The hope given by the existence of this precedent was rekindled when some of the hundreds of thousands of demobilized soldiers and officers of the American Expeditionary Force (AEF), who were mainly based in France, indicated their readiness to serve, even under a foreign flag. It did not only affect Poland.
Among the important factors, it is also worth mentioning that as a consequence of the partitions, a significant group of Polish officers served in the armies of other states, which obviously influenced organization of the Polish army after over a century of occupation.

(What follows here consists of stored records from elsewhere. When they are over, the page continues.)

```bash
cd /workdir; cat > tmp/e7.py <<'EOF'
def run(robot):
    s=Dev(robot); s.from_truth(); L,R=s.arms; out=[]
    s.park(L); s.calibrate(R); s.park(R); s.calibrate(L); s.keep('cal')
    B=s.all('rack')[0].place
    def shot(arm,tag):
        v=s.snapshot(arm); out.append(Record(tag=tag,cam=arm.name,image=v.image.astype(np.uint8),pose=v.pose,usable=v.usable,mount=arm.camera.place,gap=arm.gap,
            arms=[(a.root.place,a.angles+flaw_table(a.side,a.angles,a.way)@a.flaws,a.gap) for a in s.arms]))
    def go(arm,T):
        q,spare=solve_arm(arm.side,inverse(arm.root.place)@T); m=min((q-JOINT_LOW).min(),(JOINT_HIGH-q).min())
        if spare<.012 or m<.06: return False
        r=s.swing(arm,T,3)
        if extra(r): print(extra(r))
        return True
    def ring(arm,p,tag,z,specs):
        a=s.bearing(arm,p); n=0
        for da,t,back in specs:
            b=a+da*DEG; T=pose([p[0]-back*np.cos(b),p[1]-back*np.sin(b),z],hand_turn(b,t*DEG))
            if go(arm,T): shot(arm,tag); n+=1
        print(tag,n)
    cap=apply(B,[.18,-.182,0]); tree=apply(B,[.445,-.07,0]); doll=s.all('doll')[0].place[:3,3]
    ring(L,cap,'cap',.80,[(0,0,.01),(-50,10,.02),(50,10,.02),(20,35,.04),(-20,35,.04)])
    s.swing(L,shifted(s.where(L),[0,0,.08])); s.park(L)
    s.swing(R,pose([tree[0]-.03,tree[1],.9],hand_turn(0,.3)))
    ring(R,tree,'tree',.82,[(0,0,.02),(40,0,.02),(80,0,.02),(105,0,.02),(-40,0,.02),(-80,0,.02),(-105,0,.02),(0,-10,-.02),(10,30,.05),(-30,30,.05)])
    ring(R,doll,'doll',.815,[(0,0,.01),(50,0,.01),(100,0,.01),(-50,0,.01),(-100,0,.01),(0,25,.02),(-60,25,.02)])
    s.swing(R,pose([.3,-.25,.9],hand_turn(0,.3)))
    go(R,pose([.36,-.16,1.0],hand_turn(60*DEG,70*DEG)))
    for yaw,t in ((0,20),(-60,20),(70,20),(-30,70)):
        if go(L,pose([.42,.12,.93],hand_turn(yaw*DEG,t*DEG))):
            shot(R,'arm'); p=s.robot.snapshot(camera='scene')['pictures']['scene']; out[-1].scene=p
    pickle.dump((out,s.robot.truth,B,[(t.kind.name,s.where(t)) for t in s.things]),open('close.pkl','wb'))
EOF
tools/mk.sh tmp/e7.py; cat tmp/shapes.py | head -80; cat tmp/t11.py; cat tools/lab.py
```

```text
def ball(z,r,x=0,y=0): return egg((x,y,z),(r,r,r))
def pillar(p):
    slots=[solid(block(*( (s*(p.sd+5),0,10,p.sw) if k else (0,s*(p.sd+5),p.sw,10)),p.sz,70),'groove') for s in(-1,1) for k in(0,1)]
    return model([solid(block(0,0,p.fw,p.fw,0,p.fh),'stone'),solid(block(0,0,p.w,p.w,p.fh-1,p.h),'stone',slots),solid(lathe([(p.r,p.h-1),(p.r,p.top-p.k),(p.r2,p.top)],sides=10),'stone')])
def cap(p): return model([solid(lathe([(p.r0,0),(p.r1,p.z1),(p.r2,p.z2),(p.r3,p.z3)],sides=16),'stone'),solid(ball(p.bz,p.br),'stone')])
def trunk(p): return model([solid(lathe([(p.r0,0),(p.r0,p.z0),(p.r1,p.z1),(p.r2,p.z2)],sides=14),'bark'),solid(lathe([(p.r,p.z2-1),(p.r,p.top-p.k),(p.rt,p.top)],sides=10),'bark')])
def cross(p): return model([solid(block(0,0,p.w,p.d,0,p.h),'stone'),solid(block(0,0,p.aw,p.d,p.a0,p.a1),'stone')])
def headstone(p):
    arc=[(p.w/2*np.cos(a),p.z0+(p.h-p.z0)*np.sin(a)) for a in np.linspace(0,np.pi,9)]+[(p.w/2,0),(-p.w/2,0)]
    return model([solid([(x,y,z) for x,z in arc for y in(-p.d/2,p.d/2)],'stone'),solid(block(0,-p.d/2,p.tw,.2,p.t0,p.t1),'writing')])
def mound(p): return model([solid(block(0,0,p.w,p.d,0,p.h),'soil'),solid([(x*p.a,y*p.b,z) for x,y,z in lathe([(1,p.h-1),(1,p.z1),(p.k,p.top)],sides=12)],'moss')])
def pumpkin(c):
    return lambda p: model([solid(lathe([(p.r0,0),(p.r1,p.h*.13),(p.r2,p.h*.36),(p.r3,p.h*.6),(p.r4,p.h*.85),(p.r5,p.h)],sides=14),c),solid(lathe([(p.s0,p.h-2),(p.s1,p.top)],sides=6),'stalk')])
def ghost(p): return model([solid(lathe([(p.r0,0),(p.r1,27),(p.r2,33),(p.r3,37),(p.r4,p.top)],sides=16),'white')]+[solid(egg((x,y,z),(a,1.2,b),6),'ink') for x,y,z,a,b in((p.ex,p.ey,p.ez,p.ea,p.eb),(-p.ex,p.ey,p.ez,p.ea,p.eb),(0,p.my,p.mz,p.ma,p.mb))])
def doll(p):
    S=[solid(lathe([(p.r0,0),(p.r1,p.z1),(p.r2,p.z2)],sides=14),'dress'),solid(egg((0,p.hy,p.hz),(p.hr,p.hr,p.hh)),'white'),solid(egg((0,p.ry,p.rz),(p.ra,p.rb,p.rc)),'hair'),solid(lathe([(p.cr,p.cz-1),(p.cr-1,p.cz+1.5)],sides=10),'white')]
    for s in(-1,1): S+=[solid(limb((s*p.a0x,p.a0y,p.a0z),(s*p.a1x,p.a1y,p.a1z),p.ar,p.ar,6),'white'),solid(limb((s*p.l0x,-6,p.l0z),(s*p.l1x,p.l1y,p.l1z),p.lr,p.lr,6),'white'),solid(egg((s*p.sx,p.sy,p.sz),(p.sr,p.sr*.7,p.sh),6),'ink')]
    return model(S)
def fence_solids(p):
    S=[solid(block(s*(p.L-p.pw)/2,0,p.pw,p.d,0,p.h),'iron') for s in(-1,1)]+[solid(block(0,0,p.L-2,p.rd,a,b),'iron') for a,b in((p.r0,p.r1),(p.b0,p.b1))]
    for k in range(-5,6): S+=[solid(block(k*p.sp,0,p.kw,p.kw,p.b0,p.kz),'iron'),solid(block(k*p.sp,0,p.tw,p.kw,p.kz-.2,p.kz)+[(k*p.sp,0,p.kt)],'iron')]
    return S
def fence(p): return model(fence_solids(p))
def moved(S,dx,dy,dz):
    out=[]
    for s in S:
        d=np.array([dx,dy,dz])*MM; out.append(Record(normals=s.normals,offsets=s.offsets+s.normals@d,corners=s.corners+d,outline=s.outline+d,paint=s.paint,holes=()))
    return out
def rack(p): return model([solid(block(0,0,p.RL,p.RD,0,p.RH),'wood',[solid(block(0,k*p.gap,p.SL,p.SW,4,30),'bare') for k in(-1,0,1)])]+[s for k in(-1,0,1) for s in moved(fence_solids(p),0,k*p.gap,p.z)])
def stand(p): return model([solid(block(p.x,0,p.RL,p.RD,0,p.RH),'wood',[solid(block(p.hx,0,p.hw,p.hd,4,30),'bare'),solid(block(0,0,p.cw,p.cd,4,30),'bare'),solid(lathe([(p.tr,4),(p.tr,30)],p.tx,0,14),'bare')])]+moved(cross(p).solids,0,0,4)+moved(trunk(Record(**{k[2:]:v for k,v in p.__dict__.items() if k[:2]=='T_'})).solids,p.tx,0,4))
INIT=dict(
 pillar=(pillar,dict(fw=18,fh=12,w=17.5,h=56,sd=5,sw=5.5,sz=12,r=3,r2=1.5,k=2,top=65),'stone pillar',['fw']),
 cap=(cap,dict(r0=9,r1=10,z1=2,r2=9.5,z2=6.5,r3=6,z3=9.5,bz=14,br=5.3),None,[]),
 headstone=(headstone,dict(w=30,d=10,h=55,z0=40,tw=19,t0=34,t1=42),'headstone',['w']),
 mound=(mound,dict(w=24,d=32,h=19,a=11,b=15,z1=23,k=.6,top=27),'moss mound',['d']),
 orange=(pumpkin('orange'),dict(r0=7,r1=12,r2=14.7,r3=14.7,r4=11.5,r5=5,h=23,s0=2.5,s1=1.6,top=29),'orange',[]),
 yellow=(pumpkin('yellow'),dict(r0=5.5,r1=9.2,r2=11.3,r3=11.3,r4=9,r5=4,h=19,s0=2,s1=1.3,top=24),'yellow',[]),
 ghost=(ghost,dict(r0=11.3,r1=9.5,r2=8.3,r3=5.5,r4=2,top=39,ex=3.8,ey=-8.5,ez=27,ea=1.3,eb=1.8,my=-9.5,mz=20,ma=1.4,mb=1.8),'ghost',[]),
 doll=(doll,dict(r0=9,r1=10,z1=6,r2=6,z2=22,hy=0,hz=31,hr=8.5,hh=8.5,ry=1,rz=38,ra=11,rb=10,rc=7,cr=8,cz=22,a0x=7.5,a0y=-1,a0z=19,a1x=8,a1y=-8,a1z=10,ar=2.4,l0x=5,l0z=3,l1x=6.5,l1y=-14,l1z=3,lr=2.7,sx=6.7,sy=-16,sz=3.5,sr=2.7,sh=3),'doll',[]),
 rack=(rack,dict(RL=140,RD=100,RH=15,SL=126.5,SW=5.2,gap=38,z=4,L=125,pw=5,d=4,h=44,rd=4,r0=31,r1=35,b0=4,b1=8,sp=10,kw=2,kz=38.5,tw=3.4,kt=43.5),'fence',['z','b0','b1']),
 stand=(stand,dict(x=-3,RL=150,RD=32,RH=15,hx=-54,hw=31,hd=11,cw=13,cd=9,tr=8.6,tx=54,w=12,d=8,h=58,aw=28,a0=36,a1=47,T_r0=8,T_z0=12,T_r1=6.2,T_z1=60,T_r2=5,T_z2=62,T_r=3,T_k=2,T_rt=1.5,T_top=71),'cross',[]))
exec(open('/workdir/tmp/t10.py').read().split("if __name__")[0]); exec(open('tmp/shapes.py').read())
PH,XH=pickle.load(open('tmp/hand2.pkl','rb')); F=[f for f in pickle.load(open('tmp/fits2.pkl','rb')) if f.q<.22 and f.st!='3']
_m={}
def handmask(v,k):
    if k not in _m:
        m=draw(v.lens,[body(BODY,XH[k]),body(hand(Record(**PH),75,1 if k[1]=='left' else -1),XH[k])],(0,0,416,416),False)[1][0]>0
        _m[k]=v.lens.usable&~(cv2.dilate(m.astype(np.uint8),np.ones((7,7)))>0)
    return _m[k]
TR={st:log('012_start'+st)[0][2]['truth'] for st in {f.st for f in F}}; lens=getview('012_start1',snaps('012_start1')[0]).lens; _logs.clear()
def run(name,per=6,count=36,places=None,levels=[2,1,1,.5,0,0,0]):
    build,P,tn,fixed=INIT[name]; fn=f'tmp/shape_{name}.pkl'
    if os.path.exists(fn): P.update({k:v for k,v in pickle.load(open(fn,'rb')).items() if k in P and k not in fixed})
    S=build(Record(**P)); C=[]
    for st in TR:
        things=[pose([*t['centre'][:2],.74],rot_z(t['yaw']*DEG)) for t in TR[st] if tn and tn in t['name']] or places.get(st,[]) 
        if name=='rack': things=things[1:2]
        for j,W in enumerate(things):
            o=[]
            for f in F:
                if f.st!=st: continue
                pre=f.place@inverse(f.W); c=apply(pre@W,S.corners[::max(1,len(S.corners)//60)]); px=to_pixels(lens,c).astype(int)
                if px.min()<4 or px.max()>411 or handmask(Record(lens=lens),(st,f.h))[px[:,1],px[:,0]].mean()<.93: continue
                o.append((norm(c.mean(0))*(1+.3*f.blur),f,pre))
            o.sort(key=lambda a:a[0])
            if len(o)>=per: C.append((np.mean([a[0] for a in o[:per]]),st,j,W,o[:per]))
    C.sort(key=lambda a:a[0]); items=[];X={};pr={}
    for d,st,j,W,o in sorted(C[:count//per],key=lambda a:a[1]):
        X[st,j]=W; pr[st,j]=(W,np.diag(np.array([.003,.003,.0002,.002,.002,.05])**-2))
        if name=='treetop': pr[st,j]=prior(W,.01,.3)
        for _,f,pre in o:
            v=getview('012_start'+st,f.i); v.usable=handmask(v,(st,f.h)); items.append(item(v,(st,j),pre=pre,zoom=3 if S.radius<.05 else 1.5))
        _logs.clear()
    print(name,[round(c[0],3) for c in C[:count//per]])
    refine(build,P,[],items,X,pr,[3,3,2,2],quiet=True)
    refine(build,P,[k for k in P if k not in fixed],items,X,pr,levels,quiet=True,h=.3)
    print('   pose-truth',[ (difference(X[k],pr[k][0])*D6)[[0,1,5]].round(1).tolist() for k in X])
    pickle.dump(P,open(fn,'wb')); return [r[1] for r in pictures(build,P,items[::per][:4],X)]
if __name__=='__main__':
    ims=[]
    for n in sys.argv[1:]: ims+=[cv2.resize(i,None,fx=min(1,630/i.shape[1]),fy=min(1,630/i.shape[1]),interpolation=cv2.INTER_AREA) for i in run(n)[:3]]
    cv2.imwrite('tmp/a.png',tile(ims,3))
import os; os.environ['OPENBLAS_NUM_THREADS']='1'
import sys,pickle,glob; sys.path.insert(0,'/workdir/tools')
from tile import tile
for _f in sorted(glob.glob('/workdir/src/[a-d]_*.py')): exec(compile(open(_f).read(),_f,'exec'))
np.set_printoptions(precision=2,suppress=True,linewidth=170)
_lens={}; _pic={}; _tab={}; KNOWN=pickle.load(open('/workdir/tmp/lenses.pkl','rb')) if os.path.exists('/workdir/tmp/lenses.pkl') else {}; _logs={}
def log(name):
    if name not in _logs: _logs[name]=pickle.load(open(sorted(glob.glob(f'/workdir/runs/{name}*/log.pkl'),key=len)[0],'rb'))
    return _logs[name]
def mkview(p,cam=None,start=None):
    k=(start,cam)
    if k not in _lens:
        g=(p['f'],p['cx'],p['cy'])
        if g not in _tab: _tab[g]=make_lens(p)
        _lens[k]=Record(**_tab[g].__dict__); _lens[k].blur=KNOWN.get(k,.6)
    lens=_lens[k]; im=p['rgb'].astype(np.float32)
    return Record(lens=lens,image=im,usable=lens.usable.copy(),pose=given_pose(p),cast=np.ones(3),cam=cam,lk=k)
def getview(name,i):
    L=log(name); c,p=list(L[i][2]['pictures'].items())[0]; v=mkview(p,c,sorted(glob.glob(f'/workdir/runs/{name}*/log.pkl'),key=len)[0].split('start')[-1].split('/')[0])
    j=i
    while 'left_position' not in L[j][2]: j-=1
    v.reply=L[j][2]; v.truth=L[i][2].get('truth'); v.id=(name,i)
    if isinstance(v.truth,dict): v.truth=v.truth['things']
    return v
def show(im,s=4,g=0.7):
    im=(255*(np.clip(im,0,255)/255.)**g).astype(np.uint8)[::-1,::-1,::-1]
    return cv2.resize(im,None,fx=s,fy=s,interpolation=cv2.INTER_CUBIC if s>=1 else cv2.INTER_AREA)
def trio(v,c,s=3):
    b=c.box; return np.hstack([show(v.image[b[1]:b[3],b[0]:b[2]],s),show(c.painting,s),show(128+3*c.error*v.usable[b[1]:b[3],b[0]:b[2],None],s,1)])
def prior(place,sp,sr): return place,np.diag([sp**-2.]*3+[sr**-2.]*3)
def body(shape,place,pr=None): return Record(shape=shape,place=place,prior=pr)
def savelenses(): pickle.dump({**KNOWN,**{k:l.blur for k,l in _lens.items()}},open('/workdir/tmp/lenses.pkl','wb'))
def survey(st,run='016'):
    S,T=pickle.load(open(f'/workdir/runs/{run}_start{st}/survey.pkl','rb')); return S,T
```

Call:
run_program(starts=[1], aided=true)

In November and December 1918, the cadre of officers, at first derived from the Polish Legions of Józef Piłsudski, began to fill with Poles who, lacking other opportunities, had trained and become officers in the Austro-Hungarian, Russian, or to a lesser extent German armies. One can assume that in the Polish Army there was a conducive atmosphere for the transfer of officers and soldiers from other armies. We already mentioned here the consistent threat to the Republic, prevalent from the very beginning of its independent existence. Polish politicians and the military thought that a foreign military contingent would have a restraining influence on the appetites of both her large and small neighbors. On the assumptions made above, Ignacy Jan Paderewski, a few days after the signing of the armistice in November 1918, asked the American Secretary of War Newton D. Baker for permission to discharge all soldiers and officers of Polish extraction from the American Army to enable them to serve in the Polish Army. According to various estimates—independently of Haller’s army, which was not a part of the American Armed Forces—there were approximately 200,000–230,000 officers and soldiers “of Polish extraction” who were serving under the Star Spangled Banner. It needs to be stressed that in the aforementioned appeal to Baker, Paderewski was only concerned with Polish “resident aliens,” excluding American citizens. Baker, who had been considered a friend to Poland, refused, fearing that the officers and soldiers would serve a nationalistic cause, which he suspected Poland of propagating. This argument managed to convince Wilson, thanks to which the project failed.